To summarise, yes, I want legal equality in terms of my rights and my job opportunities. But I want more than that. I want to recieve the same respect that a man would give any fellow man. I don't think that is so ridiculous. I want to feel safe. I want to wear clothes that I think look nice, regardless of how they might look to others, without being labelled as a slut. And you know what, I want to be as sexually promiscious as I damn well please because frankly it is no other individuals business but my own. When I get married, I expect my partner to pull his weight in the rearing of our children and household work, and to never expect me to check my own career ambitions.
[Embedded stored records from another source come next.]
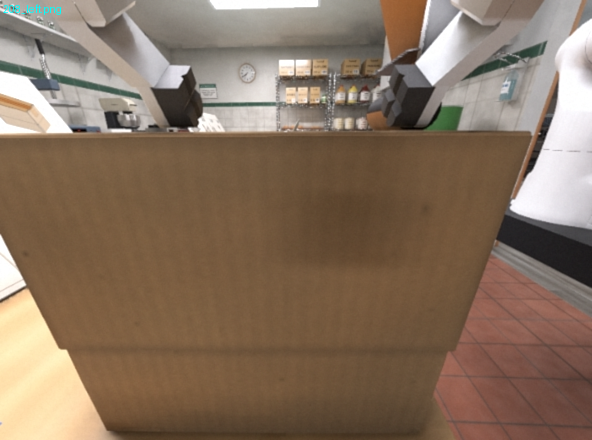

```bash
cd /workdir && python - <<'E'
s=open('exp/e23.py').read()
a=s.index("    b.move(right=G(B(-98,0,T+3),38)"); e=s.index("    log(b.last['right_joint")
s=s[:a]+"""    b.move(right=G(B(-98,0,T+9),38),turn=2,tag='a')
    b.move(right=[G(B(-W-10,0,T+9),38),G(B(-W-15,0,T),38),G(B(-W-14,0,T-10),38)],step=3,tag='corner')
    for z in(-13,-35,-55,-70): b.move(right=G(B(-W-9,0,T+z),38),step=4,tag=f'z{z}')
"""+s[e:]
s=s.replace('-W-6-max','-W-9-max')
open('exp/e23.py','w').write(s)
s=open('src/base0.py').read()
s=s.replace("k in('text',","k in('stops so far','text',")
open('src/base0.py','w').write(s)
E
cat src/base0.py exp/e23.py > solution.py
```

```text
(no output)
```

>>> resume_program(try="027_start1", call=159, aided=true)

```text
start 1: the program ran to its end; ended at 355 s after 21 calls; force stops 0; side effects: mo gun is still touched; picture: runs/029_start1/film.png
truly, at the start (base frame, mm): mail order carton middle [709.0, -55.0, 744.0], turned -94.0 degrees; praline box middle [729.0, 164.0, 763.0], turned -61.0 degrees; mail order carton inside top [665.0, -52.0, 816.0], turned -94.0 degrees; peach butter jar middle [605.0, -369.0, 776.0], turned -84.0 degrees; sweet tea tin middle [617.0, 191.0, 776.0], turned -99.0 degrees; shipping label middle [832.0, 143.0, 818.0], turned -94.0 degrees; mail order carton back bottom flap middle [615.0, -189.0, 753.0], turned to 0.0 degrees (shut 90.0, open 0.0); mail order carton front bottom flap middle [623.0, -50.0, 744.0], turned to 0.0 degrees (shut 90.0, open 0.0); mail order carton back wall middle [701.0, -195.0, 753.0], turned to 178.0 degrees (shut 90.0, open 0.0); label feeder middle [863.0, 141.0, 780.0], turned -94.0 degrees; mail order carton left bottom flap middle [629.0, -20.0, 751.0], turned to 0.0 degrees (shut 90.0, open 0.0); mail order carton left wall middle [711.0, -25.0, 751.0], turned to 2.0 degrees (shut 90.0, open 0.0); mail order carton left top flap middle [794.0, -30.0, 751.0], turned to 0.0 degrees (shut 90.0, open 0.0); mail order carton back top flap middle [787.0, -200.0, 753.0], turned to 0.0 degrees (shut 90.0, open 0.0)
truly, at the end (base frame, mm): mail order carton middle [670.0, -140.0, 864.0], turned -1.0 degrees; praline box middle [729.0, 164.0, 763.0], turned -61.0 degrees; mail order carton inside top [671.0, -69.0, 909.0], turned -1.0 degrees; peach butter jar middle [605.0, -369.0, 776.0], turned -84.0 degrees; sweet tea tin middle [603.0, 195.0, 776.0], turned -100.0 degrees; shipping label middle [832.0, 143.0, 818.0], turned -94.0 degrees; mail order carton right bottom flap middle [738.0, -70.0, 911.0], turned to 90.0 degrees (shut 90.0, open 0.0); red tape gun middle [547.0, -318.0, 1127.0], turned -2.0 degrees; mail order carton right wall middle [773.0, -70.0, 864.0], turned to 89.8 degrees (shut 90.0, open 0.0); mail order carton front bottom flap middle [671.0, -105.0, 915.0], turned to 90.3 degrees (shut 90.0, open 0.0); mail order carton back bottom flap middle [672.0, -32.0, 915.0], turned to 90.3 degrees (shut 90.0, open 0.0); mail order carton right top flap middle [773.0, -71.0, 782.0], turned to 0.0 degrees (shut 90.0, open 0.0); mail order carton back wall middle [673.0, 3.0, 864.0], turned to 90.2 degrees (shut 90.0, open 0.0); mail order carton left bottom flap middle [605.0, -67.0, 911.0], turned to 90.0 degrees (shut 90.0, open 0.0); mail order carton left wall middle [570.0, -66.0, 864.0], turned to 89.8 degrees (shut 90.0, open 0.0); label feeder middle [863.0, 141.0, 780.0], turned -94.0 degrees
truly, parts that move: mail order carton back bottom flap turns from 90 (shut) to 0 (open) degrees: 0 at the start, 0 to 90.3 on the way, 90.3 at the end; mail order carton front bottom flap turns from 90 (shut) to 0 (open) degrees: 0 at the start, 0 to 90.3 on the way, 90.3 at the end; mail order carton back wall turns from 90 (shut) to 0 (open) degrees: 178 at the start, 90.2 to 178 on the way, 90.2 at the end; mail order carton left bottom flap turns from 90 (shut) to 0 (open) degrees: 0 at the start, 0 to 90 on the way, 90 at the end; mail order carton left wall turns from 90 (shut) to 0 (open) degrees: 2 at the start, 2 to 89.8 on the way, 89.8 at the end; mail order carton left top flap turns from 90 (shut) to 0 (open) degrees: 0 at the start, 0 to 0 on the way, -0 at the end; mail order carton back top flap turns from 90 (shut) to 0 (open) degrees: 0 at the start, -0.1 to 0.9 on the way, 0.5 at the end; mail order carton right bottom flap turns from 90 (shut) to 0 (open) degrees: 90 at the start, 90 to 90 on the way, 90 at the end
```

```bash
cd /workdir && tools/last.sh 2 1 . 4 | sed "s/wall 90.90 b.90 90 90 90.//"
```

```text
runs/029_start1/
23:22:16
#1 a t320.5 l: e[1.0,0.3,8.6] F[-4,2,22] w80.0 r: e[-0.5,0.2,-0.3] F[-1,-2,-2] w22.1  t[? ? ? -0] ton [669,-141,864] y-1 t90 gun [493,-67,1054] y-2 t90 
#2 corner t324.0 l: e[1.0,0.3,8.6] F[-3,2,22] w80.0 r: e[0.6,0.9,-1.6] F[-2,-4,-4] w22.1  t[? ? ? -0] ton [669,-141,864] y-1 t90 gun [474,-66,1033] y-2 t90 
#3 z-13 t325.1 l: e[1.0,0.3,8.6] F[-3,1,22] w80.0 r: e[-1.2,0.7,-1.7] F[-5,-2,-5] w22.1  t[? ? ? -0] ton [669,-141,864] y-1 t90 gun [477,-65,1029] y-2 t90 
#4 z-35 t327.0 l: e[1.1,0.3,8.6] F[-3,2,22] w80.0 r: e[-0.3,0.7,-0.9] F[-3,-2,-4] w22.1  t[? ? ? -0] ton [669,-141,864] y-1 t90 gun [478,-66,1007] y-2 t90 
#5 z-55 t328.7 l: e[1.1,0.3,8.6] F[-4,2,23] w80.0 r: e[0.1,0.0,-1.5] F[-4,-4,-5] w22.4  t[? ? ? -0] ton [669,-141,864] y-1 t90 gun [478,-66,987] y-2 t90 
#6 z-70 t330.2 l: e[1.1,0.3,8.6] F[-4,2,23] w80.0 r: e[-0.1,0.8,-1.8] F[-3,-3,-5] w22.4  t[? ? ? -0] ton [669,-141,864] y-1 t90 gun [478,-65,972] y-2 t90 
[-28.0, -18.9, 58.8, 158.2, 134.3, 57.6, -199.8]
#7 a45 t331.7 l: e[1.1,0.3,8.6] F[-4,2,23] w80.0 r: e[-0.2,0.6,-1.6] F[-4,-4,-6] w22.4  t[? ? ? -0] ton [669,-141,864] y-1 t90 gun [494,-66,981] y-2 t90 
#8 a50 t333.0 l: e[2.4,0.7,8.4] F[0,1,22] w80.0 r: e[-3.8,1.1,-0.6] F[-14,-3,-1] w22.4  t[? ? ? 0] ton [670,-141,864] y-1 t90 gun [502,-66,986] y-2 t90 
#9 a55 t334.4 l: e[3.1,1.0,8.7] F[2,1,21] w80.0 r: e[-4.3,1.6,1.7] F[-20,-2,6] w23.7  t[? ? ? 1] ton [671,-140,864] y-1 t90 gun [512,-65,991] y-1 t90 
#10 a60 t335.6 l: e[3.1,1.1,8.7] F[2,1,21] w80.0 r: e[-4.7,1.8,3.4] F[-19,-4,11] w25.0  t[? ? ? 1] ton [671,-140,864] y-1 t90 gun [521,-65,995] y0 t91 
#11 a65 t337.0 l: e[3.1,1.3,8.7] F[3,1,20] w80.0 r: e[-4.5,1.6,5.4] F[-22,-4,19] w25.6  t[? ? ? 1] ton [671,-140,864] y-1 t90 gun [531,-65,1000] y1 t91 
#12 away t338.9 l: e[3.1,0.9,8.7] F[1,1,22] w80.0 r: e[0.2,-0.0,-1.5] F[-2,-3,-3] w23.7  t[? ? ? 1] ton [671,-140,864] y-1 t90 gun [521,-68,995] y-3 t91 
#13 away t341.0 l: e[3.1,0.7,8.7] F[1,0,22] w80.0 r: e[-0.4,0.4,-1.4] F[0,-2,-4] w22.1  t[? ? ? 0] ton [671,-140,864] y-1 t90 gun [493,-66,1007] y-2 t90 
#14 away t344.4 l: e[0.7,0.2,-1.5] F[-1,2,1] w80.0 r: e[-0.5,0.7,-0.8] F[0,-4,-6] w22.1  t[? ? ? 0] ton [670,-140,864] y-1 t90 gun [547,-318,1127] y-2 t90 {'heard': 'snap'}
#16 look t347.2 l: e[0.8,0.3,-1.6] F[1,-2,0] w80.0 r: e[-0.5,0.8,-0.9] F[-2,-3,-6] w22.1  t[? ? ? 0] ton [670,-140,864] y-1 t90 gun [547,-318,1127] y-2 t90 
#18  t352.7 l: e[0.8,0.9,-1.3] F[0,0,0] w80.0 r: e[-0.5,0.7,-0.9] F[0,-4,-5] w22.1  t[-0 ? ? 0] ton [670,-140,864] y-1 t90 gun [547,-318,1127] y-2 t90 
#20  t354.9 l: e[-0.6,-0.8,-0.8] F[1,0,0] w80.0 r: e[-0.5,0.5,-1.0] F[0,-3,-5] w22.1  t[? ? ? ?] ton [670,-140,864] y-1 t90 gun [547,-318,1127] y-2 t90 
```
And if things don't work out and we make each other unhappy, then I don't want to be trapped in a depressing relationship for the rest of my life simply because some people believe I have a duty to sacrifice all my own hopes, dreams and happiness for the sake of others. As the child of divorced parents I wouldn't wish them back together for all the world, I want them to be happy and they couldn't do that when they were together. I understand that there are ingrained, biological roles that women are bound to play, but my entire being revolts against the idea of being told by any what I should do or wear, or who I should be.
As a woman I shouldn't have to fit myself around men's perceptions of me, of how men want me to behave, because that does not make us equals. In summary, in response to those comments made by (for example, saviour) what puts you in such an enlightened position as a man to tell me to shape my entire being around what you expect of a 'respectable' woman? Frankly, it just makes me contemptuous of anybody who could believe that. You look down on women who dress too 'sexy'? I look down on imbeciles who would judge a person on something so superficial.